Наши тела (и я не без колебаний добавляю — наши души) являются продуктами наших генов. По крайней мере, наши гены содержат ту информацию — можно сказать, техническую инструкцию, — которая позволяет эмбриональным клеткам превращаться в различные части нашего тела. Но за этим ответом, с виду таким простым, скрывается целый мир, о котором нам мало что известно. Генетика, по словам одного популярного автора, пишущего на подобные темы, — это язык. «У него есть свой словарь — сами гены, грамматика — способ организации наследственной информации, и литература — тысячи инструкций, необходимых для создания человеческого существа». Все это так. Но об одном он забыл упомянуть: язык генов в основном нам недоступен.

15 февраля 2001 года международный консорциум ученых сообщил о полном или почти полном секвенировании генома человека. У нас, как нам сообщили, имеется около 30 000 генов. Но даже генетики пребывают в затруднении относительно большей части содержания генома. При его просмотре то там, то здесь им попадаются «слова» с довольно понятным значением. О смысле других «слов» можно догадаться, потому что они тесно связаны с хорошо знакомыми. Некоторые «грамматические закономерности», «синтаксические правила», посредством которых гены объединяются, чтобы придать смысл своим «высказываниям», также понятны. Но «синтаксис» генов намного сложнее, тоньше и разнообразнее, чем в любом из языков, на котором говорят люди. И хотя нельзя сказать, что вся эта «литература» является для нас закрытой книгой, мы лишь только начинаем ее читать.

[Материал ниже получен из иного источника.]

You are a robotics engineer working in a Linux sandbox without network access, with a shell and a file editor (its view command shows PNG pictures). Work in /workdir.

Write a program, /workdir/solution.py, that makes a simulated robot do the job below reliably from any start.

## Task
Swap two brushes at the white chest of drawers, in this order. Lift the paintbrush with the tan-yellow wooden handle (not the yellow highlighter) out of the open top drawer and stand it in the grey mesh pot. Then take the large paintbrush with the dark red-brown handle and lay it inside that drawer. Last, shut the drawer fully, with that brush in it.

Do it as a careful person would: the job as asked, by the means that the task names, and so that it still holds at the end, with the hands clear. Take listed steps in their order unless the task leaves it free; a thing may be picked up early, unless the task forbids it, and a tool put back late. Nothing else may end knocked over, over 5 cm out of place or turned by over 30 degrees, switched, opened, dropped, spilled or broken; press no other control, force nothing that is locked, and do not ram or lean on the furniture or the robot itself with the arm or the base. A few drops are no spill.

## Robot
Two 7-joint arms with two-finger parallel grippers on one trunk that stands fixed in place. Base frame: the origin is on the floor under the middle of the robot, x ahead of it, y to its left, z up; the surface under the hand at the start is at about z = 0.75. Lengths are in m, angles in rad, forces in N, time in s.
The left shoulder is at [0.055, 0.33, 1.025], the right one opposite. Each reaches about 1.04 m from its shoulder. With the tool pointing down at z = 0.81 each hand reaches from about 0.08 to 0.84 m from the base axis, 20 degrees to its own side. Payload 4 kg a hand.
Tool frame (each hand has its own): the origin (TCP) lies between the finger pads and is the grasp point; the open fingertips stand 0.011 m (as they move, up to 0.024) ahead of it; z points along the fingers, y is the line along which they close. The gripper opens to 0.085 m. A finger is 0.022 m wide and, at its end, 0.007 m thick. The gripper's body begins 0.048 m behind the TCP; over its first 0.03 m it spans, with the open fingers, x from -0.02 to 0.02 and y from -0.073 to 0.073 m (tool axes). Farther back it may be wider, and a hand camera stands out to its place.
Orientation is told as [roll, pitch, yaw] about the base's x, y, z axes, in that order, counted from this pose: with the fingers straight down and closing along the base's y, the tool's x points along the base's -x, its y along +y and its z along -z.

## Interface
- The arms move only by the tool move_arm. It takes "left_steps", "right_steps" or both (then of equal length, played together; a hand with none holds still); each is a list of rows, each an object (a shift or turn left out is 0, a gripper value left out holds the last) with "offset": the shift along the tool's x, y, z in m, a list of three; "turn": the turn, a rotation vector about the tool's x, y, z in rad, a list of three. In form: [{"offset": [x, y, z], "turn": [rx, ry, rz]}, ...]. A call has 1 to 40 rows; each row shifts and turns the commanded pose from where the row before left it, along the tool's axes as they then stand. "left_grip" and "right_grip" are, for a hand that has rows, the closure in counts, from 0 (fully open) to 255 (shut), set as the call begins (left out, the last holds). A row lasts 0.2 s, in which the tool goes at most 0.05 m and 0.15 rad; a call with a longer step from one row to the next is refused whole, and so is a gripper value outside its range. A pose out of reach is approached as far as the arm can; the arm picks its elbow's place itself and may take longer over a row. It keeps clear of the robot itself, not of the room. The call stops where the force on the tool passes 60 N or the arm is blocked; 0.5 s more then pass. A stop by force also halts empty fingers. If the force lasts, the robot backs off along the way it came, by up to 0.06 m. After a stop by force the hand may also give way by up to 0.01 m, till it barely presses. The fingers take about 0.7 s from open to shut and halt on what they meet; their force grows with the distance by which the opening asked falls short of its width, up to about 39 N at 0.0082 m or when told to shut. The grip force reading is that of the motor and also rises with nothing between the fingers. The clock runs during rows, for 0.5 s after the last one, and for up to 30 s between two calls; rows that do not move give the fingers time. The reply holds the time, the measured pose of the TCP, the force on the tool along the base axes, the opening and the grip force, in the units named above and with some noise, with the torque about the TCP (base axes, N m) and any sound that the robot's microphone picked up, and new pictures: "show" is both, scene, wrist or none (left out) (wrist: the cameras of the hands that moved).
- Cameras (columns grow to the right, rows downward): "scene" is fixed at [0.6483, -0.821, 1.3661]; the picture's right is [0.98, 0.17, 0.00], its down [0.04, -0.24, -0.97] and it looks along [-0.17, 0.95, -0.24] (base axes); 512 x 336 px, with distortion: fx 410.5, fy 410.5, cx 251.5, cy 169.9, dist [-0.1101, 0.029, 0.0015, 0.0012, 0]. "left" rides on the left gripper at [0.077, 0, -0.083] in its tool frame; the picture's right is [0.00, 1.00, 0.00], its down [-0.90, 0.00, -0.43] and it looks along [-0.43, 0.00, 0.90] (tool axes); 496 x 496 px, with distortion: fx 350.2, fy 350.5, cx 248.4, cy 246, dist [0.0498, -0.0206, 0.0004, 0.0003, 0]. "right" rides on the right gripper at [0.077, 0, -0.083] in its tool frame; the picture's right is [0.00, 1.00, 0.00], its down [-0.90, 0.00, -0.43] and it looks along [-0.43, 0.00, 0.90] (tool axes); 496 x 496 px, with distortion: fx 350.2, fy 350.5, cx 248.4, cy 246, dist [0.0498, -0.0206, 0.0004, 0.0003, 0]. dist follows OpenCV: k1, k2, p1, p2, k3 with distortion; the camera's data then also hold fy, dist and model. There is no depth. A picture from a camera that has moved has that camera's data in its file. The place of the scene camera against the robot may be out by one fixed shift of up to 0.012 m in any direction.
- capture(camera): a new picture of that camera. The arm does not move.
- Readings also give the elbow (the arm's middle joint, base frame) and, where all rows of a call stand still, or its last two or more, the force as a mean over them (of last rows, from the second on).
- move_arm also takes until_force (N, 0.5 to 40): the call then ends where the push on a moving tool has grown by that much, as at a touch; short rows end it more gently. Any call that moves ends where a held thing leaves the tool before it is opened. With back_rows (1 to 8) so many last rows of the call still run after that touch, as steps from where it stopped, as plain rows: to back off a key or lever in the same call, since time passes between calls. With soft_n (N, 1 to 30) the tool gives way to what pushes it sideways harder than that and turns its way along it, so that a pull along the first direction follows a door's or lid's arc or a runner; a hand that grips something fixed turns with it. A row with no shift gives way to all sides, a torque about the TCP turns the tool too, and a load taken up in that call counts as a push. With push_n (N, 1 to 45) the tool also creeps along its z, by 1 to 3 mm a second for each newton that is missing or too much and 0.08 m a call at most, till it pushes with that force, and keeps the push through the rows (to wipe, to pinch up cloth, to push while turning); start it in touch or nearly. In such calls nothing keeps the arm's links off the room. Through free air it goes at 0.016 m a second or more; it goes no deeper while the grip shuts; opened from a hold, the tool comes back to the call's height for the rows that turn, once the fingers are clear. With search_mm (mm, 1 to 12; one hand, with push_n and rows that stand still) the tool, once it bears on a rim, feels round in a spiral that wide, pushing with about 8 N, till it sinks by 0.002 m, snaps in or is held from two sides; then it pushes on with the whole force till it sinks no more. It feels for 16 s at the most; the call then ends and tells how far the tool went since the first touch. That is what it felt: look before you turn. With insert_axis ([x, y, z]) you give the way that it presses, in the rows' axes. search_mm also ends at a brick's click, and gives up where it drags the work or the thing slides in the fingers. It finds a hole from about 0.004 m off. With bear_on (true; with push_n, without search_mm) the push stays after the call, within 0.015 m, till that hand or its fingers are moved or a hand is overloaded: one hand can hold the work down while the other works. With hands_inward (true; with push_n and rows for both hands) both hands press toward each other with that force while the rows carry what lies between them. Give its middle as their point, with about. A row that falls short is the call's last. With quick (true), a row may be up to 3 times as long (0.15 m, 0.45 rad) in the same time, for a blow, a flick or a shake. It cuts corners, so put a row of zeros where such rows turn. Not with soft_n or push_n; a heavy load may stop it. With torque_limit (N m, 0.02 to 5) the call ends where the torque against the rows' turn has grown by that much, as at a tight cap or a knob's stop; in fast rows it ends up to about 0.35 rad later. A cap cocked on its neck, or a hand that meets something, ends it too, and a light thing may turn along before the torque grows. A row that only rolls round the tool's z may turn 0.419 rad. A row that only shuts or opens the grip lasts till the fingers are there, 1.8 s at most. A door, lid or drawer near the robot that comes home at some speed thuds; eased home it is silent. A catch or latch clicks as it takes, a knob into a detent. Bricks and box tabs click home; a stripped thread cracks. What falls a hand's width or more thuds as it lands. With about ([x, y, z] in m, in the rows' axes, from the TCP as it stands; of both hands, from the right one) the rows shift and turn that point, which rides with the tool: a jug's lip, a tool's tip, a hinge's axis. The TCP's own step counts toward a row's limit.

И дело не в том, что мы не знаем, как расшифровать геном. Эксперименты, с помощью которых пытаются это сделать, обычно связаны с инженерией эмбрионов — либо путем хирургического добавления или удаления органов, либо с помощью добавления или удаления генов. Конечно, эмбрионы всегда принадлежат животным: тритонам, лягушкам, курам или мышам. Они довольно много рассказывают нам о нас самих, поскольку так уж случилось, что генетическая «грамматика» всех живых существ весьма сходна. Но наподобие того, как с течением времени словарный запас и грамматические правила человеческих языков в большей или меньшей степени отдалились друг от друга, также изменились и «языки» генов. Учиться только у животных, значит впасть в риск ошибиться, как это случилось с Леонардо да Винчи, когда он зарисовал человеческий плод, прикрепленный к тому, что безусловно являло собой плаценту коровы. Нам нужны, наконец, некие прямые пути, ведущие к геному человека и к человеческому телу.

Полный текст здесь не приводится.